The November trade data came a day after China’s top initiative pledged to ramp up monetary and fiscal policy stimulus to boost growth next year, and promised “unconventional counter-cyclical arrangements” to bolster domestic consumption demand.

Export growth could further pick up going into early 2025, as U.S. importers go on with to “front load” Chinese purchases, said Erica Tay, director of macro research at Maybank, while pointing out there could be “a fall-off in the go along with half” of next year, as U.S. tariffs bite.

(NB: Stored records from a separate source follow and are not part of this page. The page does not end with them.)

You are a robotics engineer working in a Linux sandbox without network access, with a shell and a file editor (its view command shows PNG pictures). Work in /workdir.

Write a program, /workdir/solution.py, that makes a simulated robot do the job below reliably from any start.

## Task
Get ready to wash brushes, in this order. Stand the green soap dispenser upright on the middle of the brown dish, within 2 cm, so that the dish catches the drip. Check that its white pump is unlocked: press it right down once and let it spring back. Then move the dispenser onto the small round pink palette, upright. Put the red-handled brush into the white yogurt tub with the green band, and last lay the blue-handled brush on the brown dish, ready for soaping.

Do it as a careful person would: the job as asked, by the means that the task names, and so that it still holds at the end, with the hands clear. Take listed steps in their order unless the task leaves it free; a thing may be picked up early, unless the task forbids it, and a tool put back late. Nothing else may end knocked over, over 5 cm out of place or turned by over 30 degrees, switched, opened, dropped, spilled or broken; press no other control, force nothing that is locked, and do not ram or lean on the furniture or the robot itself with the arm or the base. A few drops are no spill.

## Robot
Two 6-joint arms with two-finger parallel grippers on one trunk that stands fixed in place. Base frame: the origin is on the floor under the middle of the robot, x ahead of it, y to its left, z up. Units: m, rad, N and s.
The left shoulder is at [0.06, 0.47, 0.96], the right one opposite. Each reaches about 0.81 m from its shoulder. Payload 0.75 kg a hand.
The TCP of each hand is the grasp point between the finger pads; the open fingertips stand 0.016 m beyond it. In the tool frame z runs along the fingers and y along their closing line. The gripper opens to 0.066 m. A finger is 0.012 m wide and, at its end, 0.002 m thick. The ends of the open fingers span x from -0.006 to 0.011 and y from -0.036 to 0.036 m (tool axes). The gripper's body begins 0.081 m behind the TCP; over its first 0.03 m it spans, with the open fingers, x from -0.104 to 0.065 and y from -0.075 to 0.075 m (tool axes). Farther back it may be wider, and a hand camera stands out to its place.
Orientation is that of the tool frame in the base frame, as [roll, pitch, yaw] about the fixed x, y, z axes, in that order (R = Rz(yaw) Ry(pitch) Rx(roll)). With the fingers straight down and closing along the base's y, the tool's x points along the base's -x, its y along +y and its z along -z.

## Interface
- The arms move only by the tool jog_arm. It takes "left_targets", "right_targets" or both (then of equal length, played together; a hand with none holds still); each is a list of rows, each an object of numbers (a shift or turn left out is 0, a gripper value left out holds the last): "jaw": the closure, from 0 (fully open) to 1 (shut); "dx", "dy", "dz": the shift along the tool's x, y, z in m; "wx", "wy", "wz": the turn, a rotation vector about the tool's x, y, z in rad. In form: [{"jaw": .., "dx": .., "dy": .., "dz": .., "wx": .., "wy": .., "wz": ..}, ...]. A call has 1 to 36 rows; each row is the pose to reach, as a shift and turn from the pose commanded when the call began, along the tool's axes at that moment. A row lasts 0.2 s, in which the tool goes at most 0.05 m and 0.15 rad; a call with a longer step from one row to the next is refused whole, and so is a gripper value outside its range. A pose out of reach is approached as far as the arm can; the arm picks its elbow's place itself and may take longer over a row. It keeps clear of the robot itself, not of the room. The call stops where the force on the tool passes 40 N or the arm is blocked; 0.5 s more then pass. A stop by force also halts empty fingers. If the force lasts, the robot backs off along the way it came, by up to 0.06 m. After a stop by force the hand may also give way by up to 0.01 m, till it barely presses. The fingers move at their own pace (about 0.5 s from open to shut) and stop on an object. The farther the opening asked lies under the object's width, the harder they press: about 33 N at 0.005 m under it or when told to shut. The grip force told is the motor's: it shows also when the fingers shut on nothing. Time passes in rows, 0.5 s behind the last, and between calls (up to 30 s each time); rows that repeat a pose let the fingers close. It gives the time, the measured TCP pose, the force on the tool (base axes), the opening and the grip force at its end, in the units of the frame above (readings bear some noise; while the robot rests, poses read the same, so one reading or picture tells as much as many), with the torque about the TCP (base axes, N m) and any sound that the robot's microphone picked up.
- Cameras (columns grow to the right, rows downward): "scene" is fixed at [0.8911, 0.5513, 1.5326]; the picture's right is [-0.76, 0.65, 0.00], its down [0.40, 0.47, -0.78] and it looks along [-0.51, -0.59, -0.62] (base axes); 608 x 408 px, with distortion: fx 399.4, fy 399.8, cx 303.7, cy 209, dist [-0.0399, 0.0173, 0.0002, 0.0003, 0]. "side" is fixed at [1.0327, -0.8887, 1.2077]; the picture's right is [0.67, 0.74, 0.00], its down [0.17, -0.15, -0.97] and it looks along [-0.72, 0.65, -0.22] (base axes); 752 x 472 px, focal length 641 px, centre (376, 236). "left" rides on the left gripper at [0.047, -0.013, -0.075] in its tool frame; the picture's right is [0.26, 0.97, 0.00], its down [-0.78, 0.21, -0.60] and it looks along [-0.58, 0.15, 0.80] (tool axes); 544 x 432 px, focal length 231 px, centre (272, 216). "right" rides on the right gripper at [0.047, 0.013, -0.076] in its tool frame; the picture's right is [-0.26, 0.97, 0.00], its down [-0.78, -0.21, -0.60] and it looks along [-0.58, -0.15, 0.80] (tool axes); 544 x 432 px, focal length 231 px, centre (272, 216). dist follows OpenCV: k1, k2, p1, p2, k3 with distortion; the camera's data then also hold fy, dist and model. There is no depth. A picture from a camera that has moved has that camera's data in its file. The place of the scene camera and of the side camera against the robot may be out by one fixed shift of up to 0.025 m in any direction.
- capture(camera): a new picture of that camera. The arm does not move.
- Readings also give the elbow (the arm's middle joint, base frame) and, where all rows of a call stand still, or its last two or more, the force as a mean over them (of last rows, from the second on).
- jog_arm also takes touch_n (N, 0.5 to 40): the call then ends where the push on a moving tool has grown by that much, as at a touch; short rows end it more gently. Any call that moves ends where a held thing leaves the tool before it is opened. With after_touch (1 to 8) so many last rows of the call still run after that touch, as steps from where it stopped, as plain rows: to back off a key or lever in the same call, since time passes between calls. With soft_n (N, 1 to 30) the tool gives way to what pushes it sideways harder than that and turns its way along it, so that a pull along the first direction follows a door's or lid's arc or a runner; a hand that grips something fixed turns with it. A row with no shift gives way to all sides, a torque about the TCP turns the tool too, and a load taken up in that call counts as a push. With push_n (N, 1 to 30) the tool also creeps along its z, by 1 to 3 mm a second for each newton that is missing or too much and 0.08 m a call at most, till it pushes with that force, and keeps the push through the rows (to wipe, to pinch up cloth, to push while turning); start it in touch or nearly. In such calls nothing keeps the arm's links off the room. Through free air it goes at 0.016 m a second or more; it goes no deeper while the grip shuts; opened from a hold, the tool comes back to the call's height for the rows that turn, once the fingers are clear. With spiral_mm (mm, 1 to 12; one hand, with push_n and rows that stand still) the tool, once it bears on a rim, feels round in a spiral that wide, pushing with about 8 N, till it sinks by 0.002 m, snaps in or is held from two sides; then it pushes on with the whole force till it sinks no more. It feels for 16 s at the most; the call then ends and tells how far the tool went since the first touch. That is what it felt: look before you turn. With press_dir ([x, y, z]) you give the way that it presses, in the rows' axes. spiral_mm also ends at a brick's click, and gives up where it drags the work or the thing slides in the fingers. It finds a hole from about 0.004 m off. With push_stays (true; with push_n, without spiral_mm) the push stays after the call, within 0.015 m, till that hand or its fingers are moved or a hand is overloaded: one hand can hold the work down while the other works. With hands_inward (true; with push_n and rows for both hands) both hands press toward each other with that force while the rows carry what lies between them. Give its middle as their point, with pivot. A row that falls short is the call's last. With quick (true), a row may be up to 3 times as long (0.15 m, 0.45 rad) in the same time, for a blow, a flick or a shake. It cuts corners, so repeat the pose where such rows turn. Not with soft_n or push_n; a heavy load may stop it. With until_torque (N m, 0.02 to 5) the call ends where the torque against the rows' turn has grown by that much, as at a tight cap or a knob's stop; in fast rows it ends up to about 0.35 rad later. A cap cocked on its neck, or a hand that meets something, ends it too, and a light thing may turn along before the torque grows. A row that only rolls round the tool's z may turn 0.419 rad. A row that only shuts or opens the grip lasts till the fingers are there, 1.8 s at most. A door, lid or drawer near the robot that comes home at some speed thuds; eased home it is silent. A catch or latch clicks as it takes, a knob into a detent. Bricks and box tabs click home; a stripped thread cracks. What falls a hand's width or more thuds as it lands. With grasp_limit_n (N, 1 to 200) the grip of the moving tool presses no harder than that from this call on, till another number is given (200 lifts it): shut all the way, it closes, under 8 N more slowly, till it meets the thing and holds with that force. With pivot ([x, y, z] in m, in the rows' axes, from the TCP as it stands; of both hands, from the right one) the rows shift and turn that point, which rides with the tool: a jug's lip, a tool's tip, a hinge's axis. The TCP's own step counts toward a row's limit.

Manufacturing activity in the country expanded for a second straight month in November, with the ritualistic purchasing managers’ index rising to 50.3, as Beijing’s existing stimulus measures helped lift certain exposures of the ailing economy.

Domestic demand though has remained soft. China’s consumer inflation fell to a five-month low in November, climbing 0.2% from a year earlier, decorous data on Monday showed.

This is breaking news. Please check back for updates.